27. It is further submitted that the petitioners, in
order to secure distinction to their children in
Chemistry paper without merit in an indirect and
immoral way, obtained question paper of the
examination by paying amount to the persons who got
leaked the question paper and handed over the same to
their children. There are no other allegations that, the
petitioners have actually sold the question paper for
making wrongful gain for themselves, as alleged against
some other accused.
28. The learned counsel for the petitioners
pointing out the distinction between the other accused
persons with that of the petitioners as noted above, has
relied upon a decision reported in (2015) 7 SCC 440
between Prasad Shrikant Purohit Vs. State of
30
Maharashtra and another, wherein the Hon'ble Apex
Court dealing with the Maharashtra Control of
Organised Crime Act, has discussed with regard to the
role of A7 and other accused in that case. It is observed
by the Hon'ble Apex Court in the said case in the
following manner:
“Insofar as A-7 is concerned, he has
been charge-sheeted in Parbhani, Jalna as
well as Malegaon bomb blasts – Materials
available on record disclose that he had a
nexus with member of an “organized crime
syndicate” and also had every nexus with
“organized crime” of the two earlier cases,
namely, Parbhani and Jalna bomb blasts and
also had direct involvement in the present
bomb blast at Malegaon – Hence, insofar as
A-7 is concerned, commission of “continuing
unlawful activity” of an “organized crime” on
behalf of an “organized crime syndicate” by
A-7 is satisfactorily shown – Hence, bar
against bail under S. 21(4) attracted against
A-7 – However, involvement of the remaining
appellants cannot be ascertained either by
way of their nexus with any accused who is a
31
member of an “organized crime syndicate” or
such nexus with “organized crime” which
pertains to Parbhani and Jalna bomb blasts –
But possibility of evidence in support of such
nexus coming to light later cannot be ruled out
as investigation is continuing – It, therefore,
cannot be declared that MCOCA was not
attracted and, therefore, they should be
discharged – But, bar under S. 21(4) not
attracted against them based on materials
currently on record.”
29. Based on the above said decision, it can be
visualized that, the allegations against the other
accused persons who have actually committed the
offence and indulged themselves in leaking out the
question paper are distinct and separate compared to
the petitioners.
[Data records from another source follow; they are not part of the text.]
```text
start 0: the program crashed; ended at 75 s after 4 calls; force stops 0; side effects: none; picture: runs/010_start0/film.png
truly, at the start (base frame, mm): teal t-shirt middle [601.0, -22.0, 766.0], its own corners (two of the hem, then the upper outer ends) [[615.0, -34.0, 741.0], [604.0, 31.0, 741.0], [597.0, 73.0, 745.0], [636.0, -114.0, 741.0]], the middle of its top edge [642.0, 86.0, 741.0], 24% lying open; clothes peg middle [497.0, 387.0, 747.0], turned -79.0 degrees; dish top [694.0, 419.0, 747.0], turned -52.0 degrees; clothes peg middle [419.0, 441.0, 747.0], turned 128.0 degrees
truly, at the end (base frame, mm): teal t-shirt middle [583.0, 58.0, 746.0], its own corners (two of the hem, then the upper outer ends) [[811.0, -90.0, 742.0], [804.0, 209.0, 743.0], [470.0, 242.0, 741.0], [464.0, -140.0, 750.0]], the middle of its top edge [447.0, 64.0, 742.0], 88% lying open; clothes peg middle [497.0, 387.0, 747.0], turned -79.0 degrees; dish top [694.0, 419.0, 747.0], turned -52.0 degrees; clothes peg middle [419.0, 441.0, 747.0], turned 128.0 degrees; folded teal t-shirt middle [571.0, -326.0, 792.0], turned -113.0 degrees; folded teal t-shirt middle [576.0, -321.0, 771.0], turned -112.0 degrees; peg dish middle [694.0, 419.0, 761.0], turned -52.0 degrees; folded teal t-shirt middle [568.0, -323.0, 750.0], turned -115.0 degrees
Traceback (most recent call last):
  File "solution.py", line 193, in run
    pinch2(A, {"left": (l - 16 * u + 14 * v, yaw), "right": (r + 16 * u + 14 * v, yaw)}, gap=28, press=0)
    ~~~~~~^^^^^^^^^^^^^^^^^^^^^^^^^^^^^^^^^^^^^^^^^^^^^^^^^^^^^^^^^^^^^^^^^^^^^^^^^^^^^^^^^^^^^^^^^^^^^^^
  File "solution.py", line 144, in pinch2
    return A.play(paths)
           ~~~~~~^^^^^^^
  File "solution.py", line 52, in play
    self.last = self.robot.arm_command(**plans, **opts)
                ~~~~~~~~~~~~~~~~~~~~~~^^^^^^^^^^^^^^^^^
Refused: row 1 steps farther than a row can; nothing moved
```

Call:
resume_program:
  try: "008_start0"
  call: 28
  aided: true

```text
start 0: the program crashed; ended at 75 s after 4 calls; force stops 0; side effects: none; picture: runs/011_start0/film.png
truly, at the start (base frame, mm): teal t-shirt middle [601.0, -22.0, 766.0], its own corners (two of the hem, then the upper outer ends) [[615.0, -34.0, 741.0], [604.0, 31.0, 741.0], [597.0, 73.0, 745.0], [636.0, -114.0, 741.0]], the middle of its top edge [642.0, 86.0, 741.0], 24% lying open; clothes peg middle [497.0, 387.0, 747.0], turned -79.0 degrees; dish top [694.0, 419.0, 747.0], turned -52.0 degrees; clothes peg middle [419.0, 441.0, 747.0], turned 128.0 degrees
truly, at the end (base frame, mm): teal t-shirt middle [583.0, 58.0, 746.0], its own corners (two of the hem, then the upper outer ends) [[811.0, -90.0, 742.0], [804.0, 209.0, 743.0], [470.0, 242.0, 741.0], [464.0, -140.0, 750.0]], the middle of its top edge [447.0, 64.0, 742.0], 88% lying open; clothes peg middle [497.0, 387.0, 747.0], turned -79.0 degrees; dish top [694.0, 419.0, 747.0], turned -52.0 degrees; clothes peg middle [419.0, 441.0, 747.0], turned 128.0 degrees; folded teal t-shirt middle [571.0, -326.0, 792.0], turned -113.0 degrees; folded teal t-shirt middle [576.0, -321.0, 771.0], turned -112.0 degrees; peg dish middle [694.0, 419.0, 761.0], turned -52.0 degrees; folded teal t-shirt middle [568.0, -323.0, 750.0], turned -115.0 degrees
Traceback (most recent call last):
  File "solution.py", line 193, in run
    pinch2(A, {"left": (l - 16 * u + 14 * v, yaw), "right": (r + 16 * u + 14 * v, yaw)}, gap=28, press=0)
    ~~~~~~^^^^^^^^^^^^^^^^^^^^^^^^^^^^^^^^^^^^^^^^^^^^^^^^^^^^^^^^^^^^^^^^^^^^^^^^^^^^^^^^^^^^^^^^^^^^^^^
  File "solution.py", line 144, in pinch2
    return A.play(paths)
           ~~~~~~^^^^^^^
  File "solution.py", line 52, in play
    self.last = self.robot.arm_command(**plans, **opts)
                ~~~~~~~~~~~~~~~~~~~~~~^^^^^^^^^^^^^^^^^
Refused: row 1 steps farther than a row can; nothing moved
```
However, the conduct of the accused
persons as argued by learned SPP., in giving the
question paper to their children is inhuman and it
virtually amounts pronouncing death knell so far as the
other students who have worked hard and who have
burnt their mid night oil for the purpose of getting
32
distinction on merit in the examination. That what
exactly the petitioners have done. Their eyes were blind
folded due to the love and affection towards their
children, ignoring the interest of other students in the
State. However, at this stage, as observed by the writ
Court while granting the Stay Order, the allegations
against these petitioners falls short of attracting the
provisions under the KCOCO Act. As could be seen
from the entire materials on record, there is no
allegations whatsoever either in the objection statement
filed before this Court or before the trial Court that,
earlier to the present incident or with reference to the
other cases, there is no allegations that the petitioners
are the members of the Syndicate in order to commit
any offence earlier to the present one. Though the
distinction is available, but this Court is not on the
basis of such distinction can grant bail, it goes without
saying that, whether they are the members of the
Syndicate or not?, whether they have committed the
offence under the KCOCO Act or not has to be thrashed
33
out as rightly argued by the learned SPP only after Writ
Court gives its finding and completion of the entire
investigation. But the question now arises before this
Court is how long the petitioners have to wait for
completion of the investigation. As it is evident that
since more than 90 days, the petitioners have been
languishing in Judicial Custody, no allegations have
been made that, while in jail they have made any
attempts to tamper with the witnesses including their
own children. There is no allegations that these
petitioners were involved in any other offences prior to
the present one and there is no allegations that there
was any previous bad antecedents. Even the learned
SPP has not argued on any aspect that the petitioners
have committed any illegality or any offence while
discharging their duties as public servants, and any
departmental enquiry or proceedings are pending.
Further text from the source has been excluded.